Giving criminals the vote is an affront to democracy
The surrender by the coalition to Europe over giving criminals the vote is just the beginning
By Norman Tebbit, Guardian, 10 January 2011
The question of votes for convicted criminals in British jails has never been put to the British people. There was originally no need for legislation: as prisoners were not normally resident at a home address when the electoral lists were made up, they were not eligible to vote, nor could they have got to the polls and they did not qualify for postal votes.
Then without any reference to the wishes of the people, in a blatant affront to any concept of democracy, a foreign court asserted that our law is a breach of the human rights of criminals and that a blanket ban on all prisoners from voting is unlawful. We are now supposed to be grateful to our masters on the continent that they should graciously allow our "sovereign" parliament to decide exactly which criminals should have the vote.

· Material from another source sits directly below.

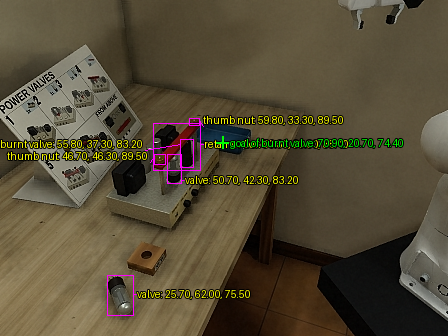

Apologists for this state of affairs point out that it was the European court of human rights that handed down the judgment, which sprang from the European convention on human rights. That convention, they triumphantly declare, is part of Churchill's inheritance intended to keep Europe safe from communism or a return of anything like Hitler's National Socialist regime and therefore immune to criticism.
It hardly takes longer than it does to mutter "another case of the law of unintended consequences", before one begins to laugh at the idea that Churchill, or come to that Clement Attlee, envisaged that the noble principles set out in that convention, drafted under the leadership of the Tory lawyer Sir David Maxwell Fyfe, would be extended by a process of judicial imperialism, to override the democratically elected parliament of the United Kingdom on such a matter.
To give the former NuLab government credit, it tried by every means possible (for both good reasons and bad) to avoid compliance with the decree of the court. Now it has fallen to the unfortunate Con-Lib coalition either to haul up the white flag and surrender, or to simply withdraw from a convention that has been so abused by those to whom it was entrusted. Being the Con-Lib coalition, it has chosen surrender.
Even that policy has its difficulties. Should the surrender be total and unconditional, or should there be an effort to escape with some vestige of a pretence that it is parliament, not a bunch of foreign judges, that has decided this matter?
Unsurprisingly, it has decided on the second option, as I am sure would have the NuLab government had it been re-elected last year. Even that, however, has its difficulties. Playing for safety to avoid an avalanche of criminals (and avaricious lawyers) bringing cases for compensation for being denied the right to vote, the coalition has proposed to grant votes to all criminals serving sentences of less than four years in jail. That would include almost 29,000 criminals, about 6,000 convicted of violent crimes, and some 1,700 sex offenders.
Unfortunately for David Cameron, a number of government backbenchers suspect that the line has been drawn at four years more to satisfy Nick Clegg and his Lib Dem colleagues than the ECHR judges. Now, it seems that in a shrewd bit of tactical politicking, Ed Miliband will support a rebel amendment restricting the concession to one, rather than four years.
If that amendment is passed, the government will be on a hiding to nothing. First of all it will have to decide whether to seek to reverse it in the Lords. And if it cannot do so, what then? Should the expected "avalanche" of claims not materialise, or be turned down by the court, then its judgment will be called into question. Should they be faced with huge compensation claims from successful claimants, they will equally be in an unenviable position.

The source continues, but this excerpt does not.